The research also listed how many deaths occurred during the pandemic among these occupations. Among the most lethal jobs were hand laborers (2,550 deaths), truck drivers (1,962 deaths) and construction laborers (1,587 deaths). At least 1,360 line cooks and head cooks lost their lives during this time, as did 562 customer service representatives and 378 house cleaners. Even jobs one might consider less dangerous because workers are often outside, such as grounds maintenance workers, suffered 712 deaths, 40 percent more than average.

These data are invaluable for understanding the extent and breadth of the pandemic, as well as providing a scientific appraisal for what workplaces are truly “safe” to open. That line cooks are the most directly threatened, for example, suggests that even take-out dining, much less in-person dining, should be restricted to protect the lives of those workers.

It should be noted that these data do not include a great deal of information on teachers, which is because during the time analyzed by this study (March–October 2020), schools in California were all remote. Even then, 183 teacher assistants died, of which at least 40 deaths were directly attributable to COVID-19.

The paper also cut through the racial narrative being pushed by institutions like the Atlantic and its COVID Racial Data Tracker, which claim that “people of color” are affected more than whites by the pandemic. In fact, the real disparities are by class, with workers dying far more often than those in the upper 10 percent of income earners, much less the top 1 percent or more.

What racial disparities do exist, the research notes, are caused “because certain occupations require in-person work,” such as agricultural labor, and that those jobs are largely held by California’s Hispanic population, many of whom are immigrants. The data further shows that “Though non-occupational risk factors may be relevant, it is clear that eliminating COVID-19 will require addressing occupational risks.”

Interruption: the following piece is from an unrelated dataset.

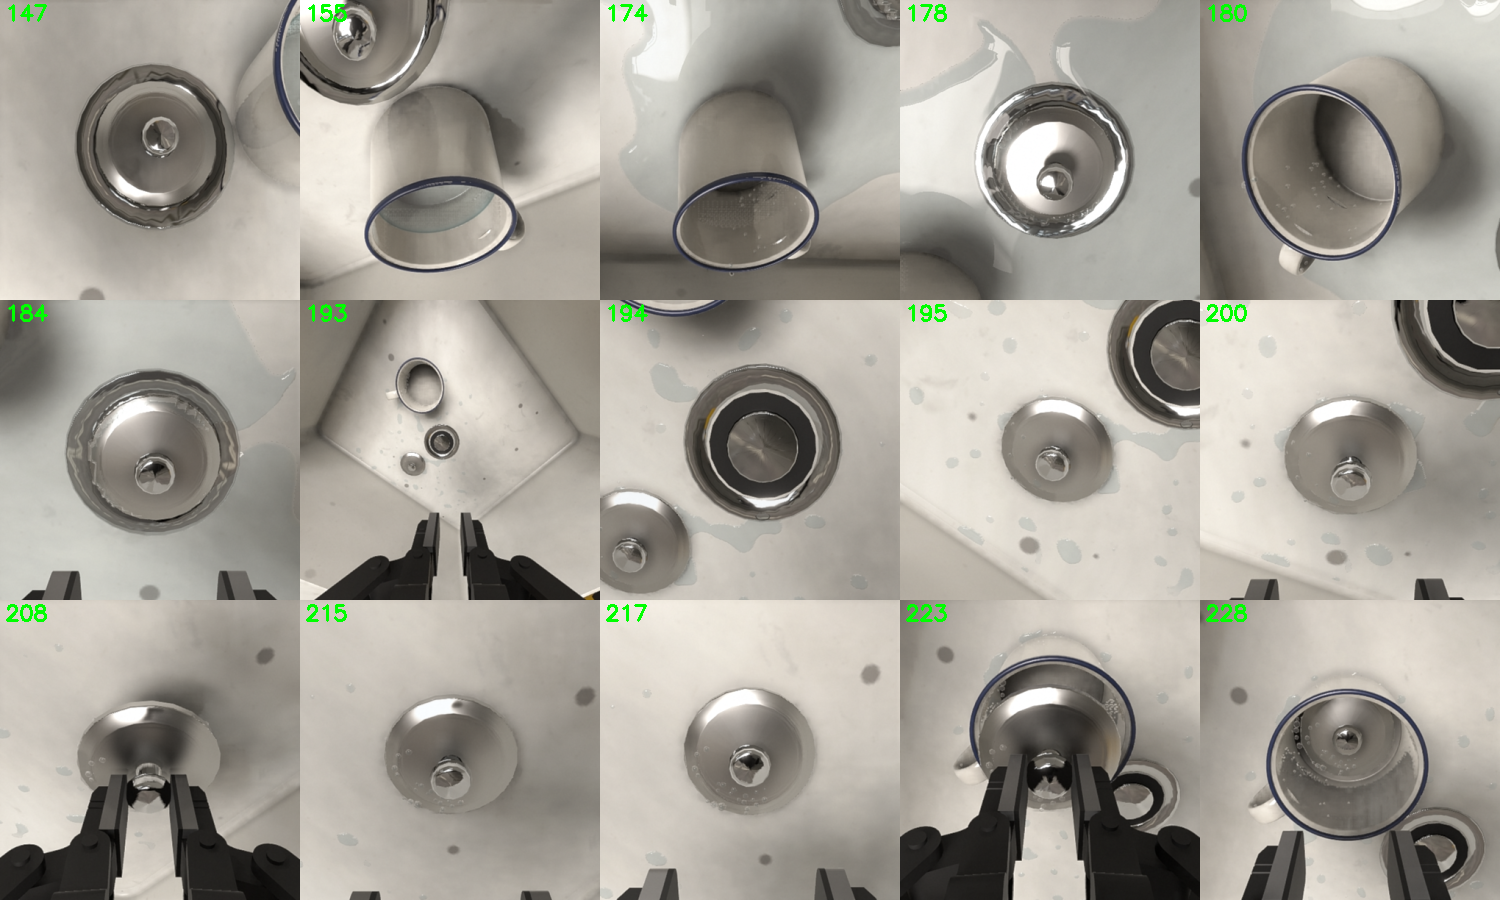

Many of these occupational risks can be eliminated through the closure of schools and non-essential businesses, as recommended by those such as US President Joe Biden’s former advisor, Dr. Michael Osterholm. This would minimize both the exposure of those workers, including the aforementioned line cooks and manufacturing workers, to the virus, as well as greatly reduce the paths of transmission and mutation.

At the same time, the study notes that “In-person essential workers are unique in that they are not protected by shelter-in-place policies.” This includes those in the food and agricultural sector, where “excess mortality rose sharply…during [California’s] first shelter-in-place period, from late March through May; these increases were not seen among those working in non-essential sectors.” It then stresses the need for “complementary policies” for “those who cannot work from home.”

For all workers, the authors list the bare minimum requirements for safe work, including “free personal protective equipment, clearly defined and strongly enforced safety protocols, easily accessible testing, generous sick policies, and appropriate responses to workplace safety violations.”

They explain that “vaccination programs prioritizing workers in sectors such as food/agriculture are likely to have disproportionately large benefits for reducing COVID-19 mortality.”

The paper ends with the following point, one that directly contradicts the openly pursued policy of herd immunity by the ruling elite: “If indeed these workers are essential, we must be swift and decisive in enacting measures that will treat their lives as such.”

But such actions must be taken by the workers themselves. As the recent struggle by Chicago teachers against in-person learning demonstrates, the entire political apparatus—the Democrats, the unions, the media—is arrayed against them in an effort to fully reopen factories and workplaces, no matter the death toll. There is no section of the existing social system that genuinely listens to the very clear science, that schools and nonessential business must be closed during the pandemic to preserve human lives. It is only the working class, through an understanding of the science involved and the formation of rank-and-file safety committees in their workplaces and neighborhoods, that can carry out such lifesaving action.